According to recent CU Boulder research, cancer cells are smarter than scientists previously thought. When these cells are met with powerful new medications known as CDK2 inhibitors, which are designed to prevent breast cancer from spreading, they can activate a workaround that allows them to survive the attack in as little as one to two hours.
However, there is a silver lining to the latest study, which was published on June 8 in the journal Cell.
It uncovers how cancer cells complete this adaptation and demonstrates that providing a second, already widely available medicine at the same time may stymie cancer cells and shrink resistant tumors. The findings support the theory, which is presently being tested in at least three clinical trials, that when it comes to treating resistant breast cancer, two medications may be superior to one.
“Our research suggests that you can potentially have a more effective treatment by combining these new CDK2 inhibitors in clinical development with a drug that already exists,” said senior author Sabrina Spencer, associate professor of biochemistry at CU Boulder. “It also uncovers a very basic, fundamental understanding about how the cell cycle is wired for robustness and why so many tumors manage to proliferate in the face of drugs meant to block proliferation.”
A promising new avenue for cancer treatment
The research, conducted in conjunction with the pharmaceutical giant Pfizer Inc., focuses on a new family of medications known as CDK inhibitors.
Cyclin-dependent kinases (CDKs), which include CDK 4, 6, 2, and 1, are enzymes that guide all cells, including skin and breast tissue cells, through the growth, division, and replication cycle. Each enzyme has a specific purpose and has a specific role in the process, and scientists believe that enzymes 4 and 6 initiate the cycle. CDKs can cause tumor development when they are overexpressed or dysregulated.
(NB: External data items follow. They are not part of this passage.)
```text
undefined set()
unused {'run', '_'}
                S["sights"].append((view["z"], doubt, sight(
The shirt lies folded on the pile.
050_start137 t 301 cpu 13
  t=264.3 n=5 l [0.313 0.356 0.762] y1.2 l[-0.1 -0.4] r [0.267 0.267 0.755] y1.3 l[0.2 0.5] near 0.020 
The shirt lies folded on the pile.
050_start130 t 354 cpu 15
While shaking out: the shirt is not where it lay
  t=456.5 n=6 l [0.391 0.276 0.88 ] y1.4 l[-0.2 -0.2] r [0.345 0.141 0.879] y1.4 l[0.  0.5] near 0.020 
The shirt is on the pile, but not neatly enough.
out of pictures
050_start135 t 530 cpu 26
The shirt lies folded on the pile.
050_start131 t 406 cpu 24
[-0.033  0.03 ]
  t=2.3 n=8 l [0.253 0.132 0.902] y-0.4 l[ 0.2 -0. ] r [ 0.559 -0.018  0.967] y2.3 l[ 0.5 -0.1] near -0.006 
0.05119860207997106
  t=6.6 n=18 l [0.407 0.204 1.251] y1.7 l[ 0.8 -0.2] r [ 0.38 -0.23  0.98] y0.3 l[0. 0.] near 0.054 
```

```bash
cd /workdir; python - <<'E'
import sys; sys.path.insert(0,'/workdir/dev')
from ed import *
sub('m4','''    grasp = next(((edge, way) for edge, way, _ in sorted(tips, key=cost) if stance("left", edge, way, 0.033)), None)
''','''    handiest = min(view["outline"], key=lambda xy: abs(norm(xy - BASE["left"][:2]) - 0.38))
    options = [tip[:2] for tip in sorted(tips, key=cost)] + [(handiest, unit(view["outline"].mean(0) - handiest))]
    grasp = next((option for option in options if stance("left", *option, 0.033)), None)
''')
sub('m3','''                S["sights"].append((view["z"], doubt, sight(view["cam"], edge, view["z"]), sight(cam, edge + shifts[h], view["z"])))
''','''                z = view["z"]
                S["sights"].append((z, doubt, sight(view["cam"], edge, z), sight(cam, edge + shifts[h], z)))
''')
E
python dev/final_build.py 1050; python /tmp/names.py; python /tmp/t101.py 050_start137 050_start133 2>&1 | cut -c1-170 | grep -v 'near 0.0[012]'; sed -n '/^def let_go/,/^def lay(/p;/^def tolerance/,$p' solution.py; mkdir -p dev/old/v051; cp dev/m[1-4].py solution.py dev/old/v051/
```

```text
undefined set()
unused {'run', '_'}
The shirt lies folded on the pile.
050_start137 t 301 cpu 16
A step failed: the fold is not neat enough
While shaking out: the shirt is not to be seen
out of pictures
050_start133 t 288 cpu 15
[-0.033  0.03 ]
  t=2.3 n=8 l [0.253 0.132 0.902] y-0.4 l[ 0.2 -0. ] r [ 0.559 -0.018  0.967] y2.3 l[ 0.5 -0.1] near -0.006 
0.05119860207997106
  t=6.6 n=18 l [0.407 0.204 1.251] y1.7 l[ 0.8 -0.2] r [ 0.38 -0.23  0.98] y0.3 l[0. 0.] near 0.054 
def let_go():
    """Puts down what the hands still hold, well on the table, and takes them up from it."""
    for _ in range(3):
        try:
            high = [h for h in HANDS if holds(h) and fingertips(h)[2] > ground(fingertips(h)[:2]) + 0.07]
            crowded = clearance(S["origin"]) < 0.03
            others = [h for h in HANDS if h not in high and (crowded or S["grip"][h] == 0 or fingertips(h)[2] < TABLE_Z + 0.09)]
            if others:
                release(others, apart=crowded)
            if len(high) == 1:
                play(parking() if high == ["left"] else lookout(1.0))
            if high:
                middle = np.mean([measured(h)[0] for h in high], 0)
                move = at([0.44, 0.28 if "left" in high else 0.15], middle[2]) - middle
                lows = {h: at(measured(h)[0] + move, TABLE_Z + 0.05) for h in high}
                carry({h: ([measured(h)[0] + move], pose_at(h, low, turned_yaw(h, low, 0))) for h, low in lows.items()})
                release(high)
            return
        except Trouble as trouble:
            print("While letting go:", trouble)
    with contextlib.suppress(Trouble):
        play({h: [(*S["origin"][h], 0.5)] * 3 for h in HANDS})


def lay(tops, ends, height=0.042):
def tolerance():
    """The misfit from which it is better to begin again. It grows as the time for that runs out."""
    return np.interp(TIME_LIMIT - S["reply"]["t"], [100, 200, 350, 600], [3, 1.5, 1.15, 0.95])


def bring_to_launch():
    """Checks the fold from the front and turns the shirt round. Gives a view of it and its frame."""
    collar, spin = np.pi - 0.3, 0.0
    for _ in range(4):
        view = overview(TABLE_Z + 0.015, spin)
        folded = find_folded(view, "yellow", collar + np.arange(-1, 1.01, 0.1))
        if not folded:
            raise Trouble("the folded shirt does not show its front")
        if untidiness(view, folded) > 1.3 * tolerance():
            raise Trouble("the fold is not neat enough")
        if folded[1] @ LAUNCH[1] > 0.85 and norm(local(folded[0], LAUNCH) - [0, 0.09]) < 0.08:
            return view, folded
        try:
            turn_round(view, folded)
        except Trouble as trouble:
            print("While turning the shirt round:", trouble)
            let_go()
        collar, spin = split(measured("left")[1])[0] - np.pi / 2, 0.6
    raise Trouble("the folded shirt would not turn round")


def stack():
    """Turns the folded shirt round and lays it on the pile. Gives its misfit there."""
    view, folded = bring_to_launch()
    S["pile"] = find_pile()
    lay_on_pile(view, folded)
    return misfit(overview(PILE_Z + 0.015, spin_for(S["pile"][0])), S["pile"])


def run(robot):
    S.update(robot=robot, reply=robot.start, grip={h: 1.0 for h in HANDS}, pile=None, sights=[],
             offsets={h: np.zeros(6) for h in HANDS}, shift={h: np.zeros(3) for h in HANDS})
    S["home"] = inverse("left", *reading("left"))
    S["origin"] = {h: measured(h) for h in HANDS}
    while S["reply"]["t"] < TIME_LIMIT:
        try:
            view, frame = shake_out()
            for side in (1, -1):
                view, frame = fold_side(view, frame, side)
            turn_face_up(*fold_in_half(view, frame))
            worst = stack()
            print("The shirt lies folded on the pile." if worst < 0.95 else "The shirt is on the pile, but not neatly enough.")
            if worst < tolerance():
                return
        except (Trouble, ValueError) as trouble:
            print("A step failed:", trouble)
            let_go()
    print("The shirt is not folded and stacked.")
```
Since 2015, the FDA has approved three medications that suppress CDK4 and 6 (palbociclib, ribociclib, and abemaciclib), including one for the most frequent subtype of breast cancer, HR+ HER2- (hormone receptor-positive, ERBB2-negative metastatic disease).
The medications have proven to be less toxic and more successful than earlier therapies, driving them to blockbuster status with annual global sales in the billions of dollars.
However, some patients may not respond to them, and many develop resistance, prompting researchers to target a different member of the enzyme family—CDK2.
Pfizer began working with Spencer, a global pioneer in time-lapse cell imaging, in 2016 to investigate how cancer cells respond to their novel CDK2 inhibitor. Over the course of two days, Spencer’s lab photographed living ovarian and breast cancer cells every 15 minutes.
A startling discovery was made early on.
While CDK2 activity in the cells initially decreased after exposure to the medication, it began to return within one to two hours.
“This was the fastest adaptation we had ever seen,” said Spencer. “It was bizarre.”
While the findings were initially discouraging, the researchers maintained their investigation for several years to uncover what was driving this rapid “drop-rebound” phenomenon. It’s similar to a runner returning to a relay race to take the baton from an injured comrade. When the medication inhibited CDK2, CDK4 and CDK6 stepped in to continue nudging the cells to multiply.
Previous study has demonstrated that when CDK4 and CDK6 are inhibited, CDK2 steps in to save the day. According to the new research, the opposite is also true.
The Influence of Co-Drugging
In subsequent experiments, the researchers used CDK2 and CDK4/6 inhibitors to treat cancer cells in petri dishes and tumors in mice.
The tumors stopped growing in both cases.
The team is still investigating why this occurs, but Spencer feels that CDK4 and CDK6 may lurk in the shadows throughout the cell cycle, ready to step in and help when CDK2 fails. She believes that CDK2 inhibitors combined with CDK4/6 inhibitors could eventually be utilized to help breast cancer patients who haven’t reacted well to current treatments, as well as those who have responded well but then relapsed.
The studies also revealed how additional medications could be combined to get better results.
“The mammalian cell cycle is commonly conceived as a well-understood, hardwired, invariant pathway, but our work indicates that the cell cycle is much more plastic than generally believed, with multiple adaptive routes under different conditions,” said Spencer. That’s useful information for any company trying to drug the cell cycle to treat disease.”